Tuesday, August 26, 2014

"Don't Worry, Be Happy!"

     Most people like to say they have their life figured out. I was one of those people.. I was going to go to college, have a beautiful marriage and a job I loved. That was my plan.. I'm pretty sure I had it planned down to the minute. But then things changed..situations were no longer so perfectly coinciding with my plan. My plan I had for my life had been thrown completely off track and I didn't understand . Then, I realized it was never MY plan to make.  God created a plan for our lives before we even had life. 
       Sometimes we feel like things are falling apart when really God is trying to mold our plan according to His. While it may be some of the hardest times in our lives we will be so thankful for them in the future. This may seem like the perfect time to be angry with God for messing up what you thought was the perfect plan but this is the time you need Him more than ever.
     The day I started praying for His guidance and His will to be done in my life was the day I saw things start to turn around. It's one of the most difficult things to put your entire life into His hands but it's the best decision you could ever make! We serve such a loving God that only wants to pour His wisdom and love into our lives. So, when it seems as if things are falling apart a lot of time it's just God asking us to let Him in!
         The best part is God tells us not to worry or be anxious! Only God's shoulders are broad enough to carry your worry. So don't worry through this time, just be happily patient while God works in your life!
  • Philippians 4:6-7

    Do not be anxious about anything, but in everything, by prayer and petition, with thanksgiving, present your requests to God.  And the peace of God, which transcends all understanding, will guard your hearts and your minds in Christ Jesus.
~~Xoxo~~

Friday, February 21, 2014

Finally it's the weekend..time for rest?

Be Still
Imagine you’re sitting at lunch with your old high school friends conversing after so much time that only feels like mere days have past. You sip your sweet tea silently as you hear laughter and gossip of the latest relationship or excitement of summer travel plans. The attention is turned toward you to tell what’s new in your life; the silence continues. If you know me my whole life has been pretty much mapped out by the minute and full of struggles to fit everything in lately, its’ been the complete opposite.” Maybe I can talk about what I’ve pinned on Pinterest lately or my new dress?” That accounting test coming up? No, I sit there in silence.

For once in my life I’m completely still.

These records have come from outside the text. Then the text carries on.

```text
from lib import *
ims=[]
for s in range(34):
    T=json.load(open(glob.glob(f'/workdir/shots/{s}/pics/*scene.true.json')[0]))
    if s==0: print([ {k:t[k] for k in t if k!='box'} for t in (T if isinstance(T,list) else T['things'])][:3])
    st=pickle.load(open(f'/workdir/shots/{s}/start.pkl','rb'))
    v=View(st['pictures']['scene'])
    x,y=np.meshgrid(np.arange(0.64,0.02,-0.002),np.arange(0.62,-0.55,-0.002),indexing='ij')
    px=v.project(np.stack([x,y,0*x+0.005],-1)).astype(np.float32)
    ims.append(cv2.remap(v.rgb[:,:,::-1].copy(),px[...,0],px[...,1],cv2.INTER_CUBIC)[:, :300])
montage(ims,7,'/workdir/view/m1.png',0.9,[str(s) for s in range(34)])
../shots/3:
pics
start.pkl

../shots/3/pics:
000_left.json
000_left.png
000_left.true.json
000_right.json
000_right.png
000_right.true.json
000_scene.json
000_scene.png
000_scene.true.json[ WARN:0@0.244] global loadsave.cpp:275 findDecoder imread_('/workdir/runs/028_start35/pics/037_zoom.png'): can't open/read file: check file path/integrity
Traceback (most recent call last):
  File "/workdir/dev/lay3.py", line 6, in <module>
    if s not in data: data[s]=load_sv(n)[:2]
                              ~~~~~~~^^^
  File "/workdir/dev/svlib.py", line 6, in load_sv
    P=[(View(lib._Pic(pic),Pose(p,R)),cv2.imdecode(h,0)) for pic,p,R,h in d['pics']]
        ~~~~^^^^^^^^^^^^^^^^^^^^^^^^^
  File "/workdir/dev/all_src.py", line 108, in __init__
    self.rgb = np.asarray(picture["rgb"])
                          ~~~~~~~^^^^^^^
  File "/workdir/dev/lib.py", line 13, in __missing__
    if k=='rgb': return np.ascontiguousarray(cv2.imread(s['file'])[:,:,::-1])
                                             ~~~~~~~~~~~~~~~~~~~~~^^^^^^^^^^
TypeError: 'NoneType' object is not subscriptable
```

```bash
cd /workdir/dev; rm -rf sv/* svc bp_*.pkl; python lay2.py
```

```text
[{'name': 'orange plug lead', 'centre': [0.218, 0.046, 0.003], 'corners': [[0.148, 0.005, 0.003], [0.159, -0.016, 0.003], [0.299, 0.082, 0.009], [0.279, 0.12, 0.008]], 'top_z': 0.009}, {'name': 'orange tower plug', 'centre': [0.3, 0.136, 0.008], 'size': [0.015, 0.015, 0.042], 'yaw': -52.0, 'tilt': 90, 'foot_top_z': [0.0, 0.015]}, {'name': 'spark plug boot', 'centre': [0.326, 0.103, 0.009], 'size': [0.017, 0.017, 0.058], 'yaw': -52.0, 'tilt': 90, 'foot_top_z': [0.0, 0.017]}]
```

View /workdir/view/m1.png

I was the kid who constantly left my pink mat to ask when naptime was over so I could get up and go play (which now I question that decision) but I’ve always wanted to be constantly busy. So, now I have all this time on my hands and nothing to do with it. I began to pray for God to send me something to occupy my time and I received no response. God wasn’t giving me the silence treatment as I have been giving Him he was answering my question in his own glorious way. I prayed for a worldly thing to occupy my time and my Father wants me to spend time with Him instead. It’s so easy to go to a Christian school, get cute for chapel, sing a few songs and go on with you week only opening your bible to do a quick devotion before bedtime. God cleared out my schedule to have room for Him to step in. It wasn’t a coincidence that everyone seemed to be busy all of a sudden or school slowed down it was all a part of His plan. This is one of those times when I just looked up and smiled and told my God congratulations, you got me this time. Sometimes it takes that for us to focus our eyes back to our maker, it’s a wake up call. I wish I could say I was sinless and didn’t need that reminder but I’m so thankful for the cross so that I can be forgiven for that sin. Maybe God is sending some way and needs me as a witness….perhaps He’s sending me on a new journey in the future and wants to spend time with me before it…I don’t know. I’m just so excited to spend more time with my heavenly Father!!  
May you find rest and peace in your walk with Christ.
Xoxo, The Girl In a Polo and Pearls

Hebrews 4: 9-11 “Let us therefore strive to enter that rest, so that no one may fall by the same sort of disobedience.”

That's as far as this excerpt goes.